Французский сезон Катеньки Арсаньевой | страница 63
— Что может быть интереснее, — с жаром утверждал он, — чем проследить интеллектуальный поединок преступника и полицейского. Особенно если преступник и полицейский — личности неординарные. Как бы я хотел написать о человеке, совершившем гениальное преступление.
— А такое возможно? — спросила я.
— Разумеется.
— У нас принято думать, что гений и злодейство — вещи несовместные.
— Как? — Дюма на мгновенье задумался. — Возможно. Но это же и есть тема. Гений совершает злодейство и… перестает быть гением. Это его расплата за преступление. Или наоборот…
Некоторое время он сидел со взглядом, устремленным то ли в будущее, то ли в бесконечность собственного внутреннего мира, после чего воскликнул с тем самым видом, с которым древние восклицали «эврика!»:
— А лучше написать целый цикл романов о гениальном сыщике. Он как орешки щелкает самые замысловатые преступления. А читатель, затаив дыхание, следит за ходом его гениальной мысли.
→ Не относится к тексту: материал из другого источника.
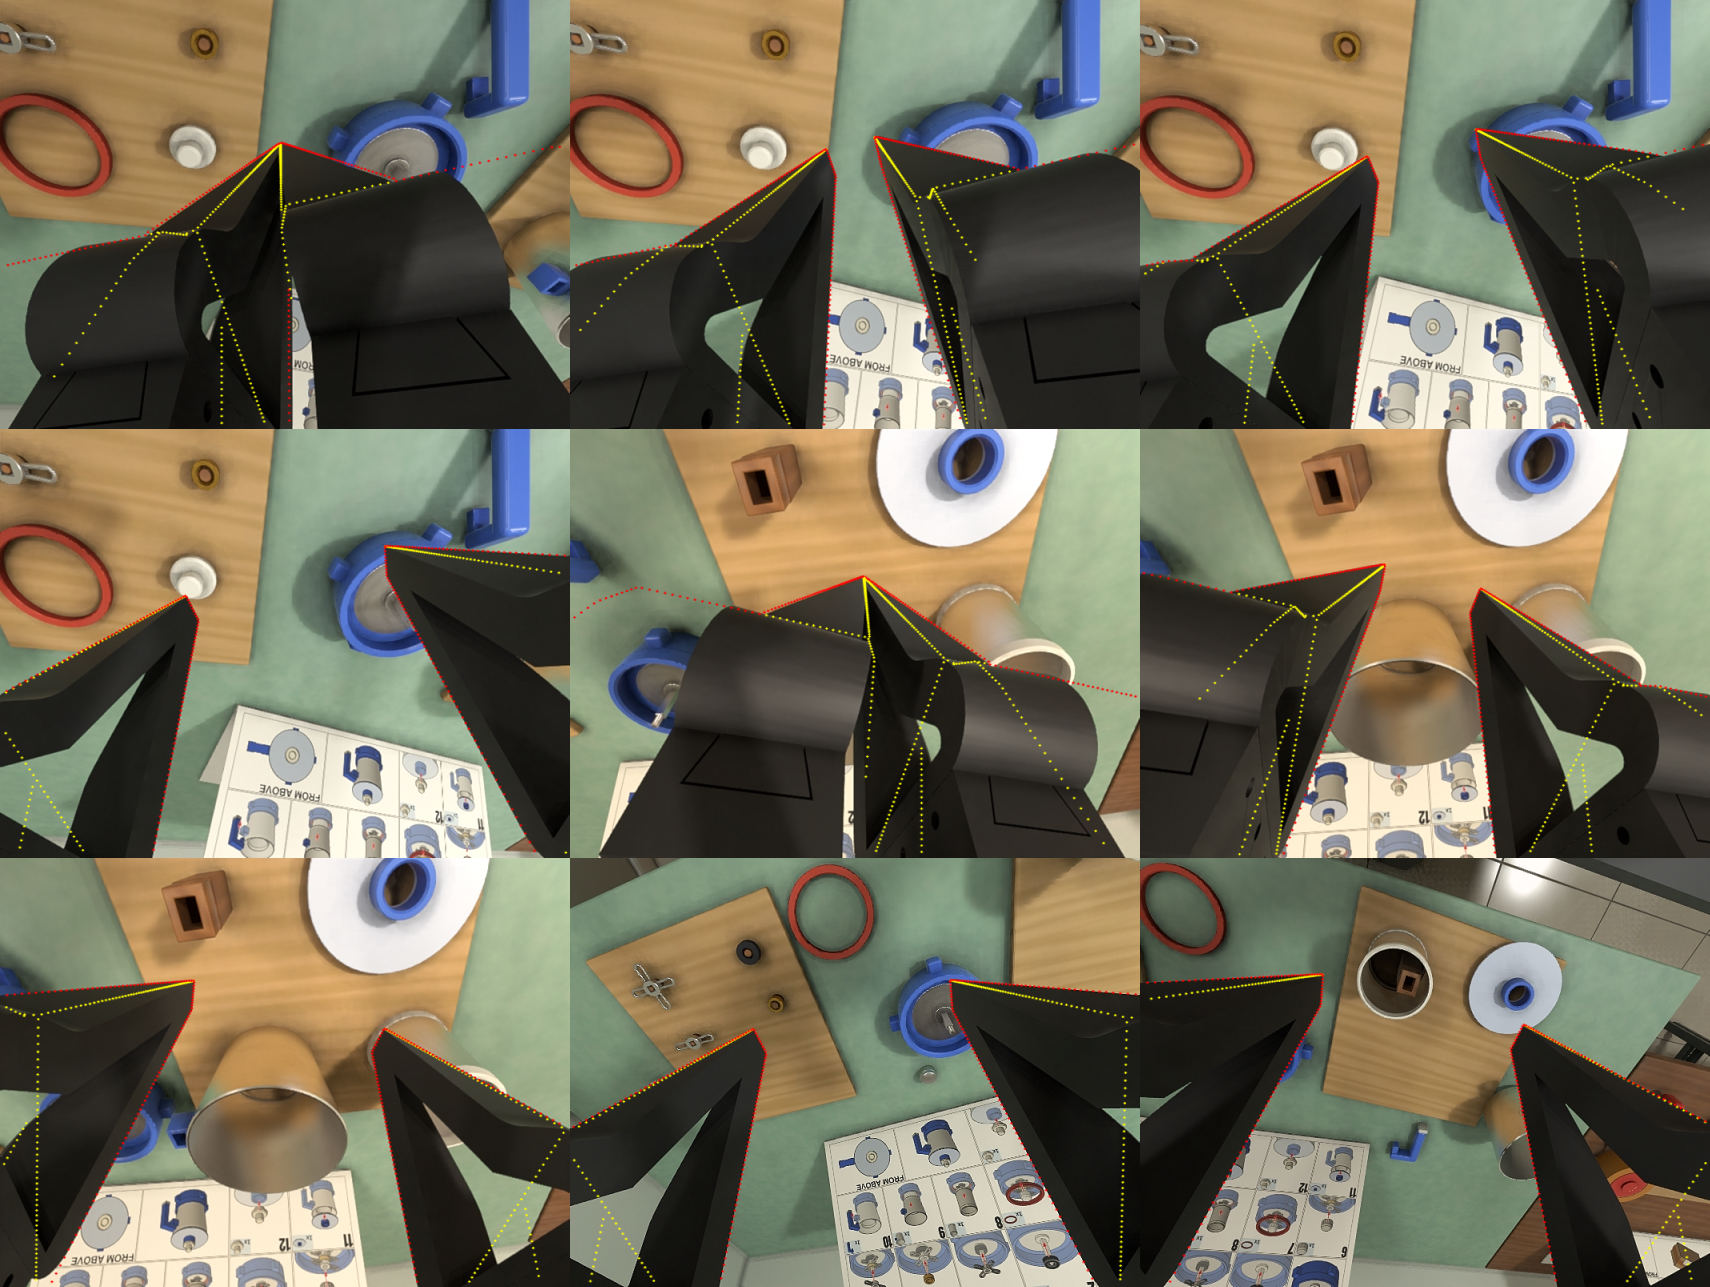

С тем же жаром и энтузиазмом он говорил и на любые другие темы. Так при неосторожном упоминании гордости русского застолья — стерляжьей ухи, разразился громами и молниями:
— Я осмелюсь низвергнуть с пьедестала всеобщего кумира. Культ стерляди — не здоровая религия, а фетишизм.
Мясо ее — желтое, мягкое и безвкусное, которое сдабривают пресными приправами, якобы для того чтобы сохранить его первоначальный вкус; в действительности же причина кроется в том, что русские повара, принадлежащие к породе людей, обделенных воображением и, что хуже, лишенными органами вкуса, еще не сумели изобрести соус для стерляди.
И это при том, что, произнося это, за обе щеки уписывал пироги с визигой. С большим аппетитом.
Досталось от него в тот вечер и французским кулинарам:
— Дело в том, — объяснял он уже через несколько минут, — что наши повара страдают изъяном, совершенно противоположным тому, который присущ русским поварам; они обладают чересчур развитым органом вкуса, благодаря чему оказываются в плену собственных пристрастий — вещь для повара пагубная.
Повар, отдающий чему-то предпочтение, — гремел он на весь дом, — готовит для вас блюда, которые любит он, а не те, что любите вы. Поэтому, если вы заказываете то, что по вкусу именно вам, а не ему, он говорит про себя с ожесточением, которое развивается у слуг к хозяевам вследствие постоянной от них зависимости: «А-а-а, значит, ты любишь вот это? Ну что же, я приготовлю тебе твое любимое блюдо!»
Лицо его при этих словах приобрело чудовищное выражение, а голос стал хриплым и надсадным, словно он изображал величайшего преступника всех времен и народов.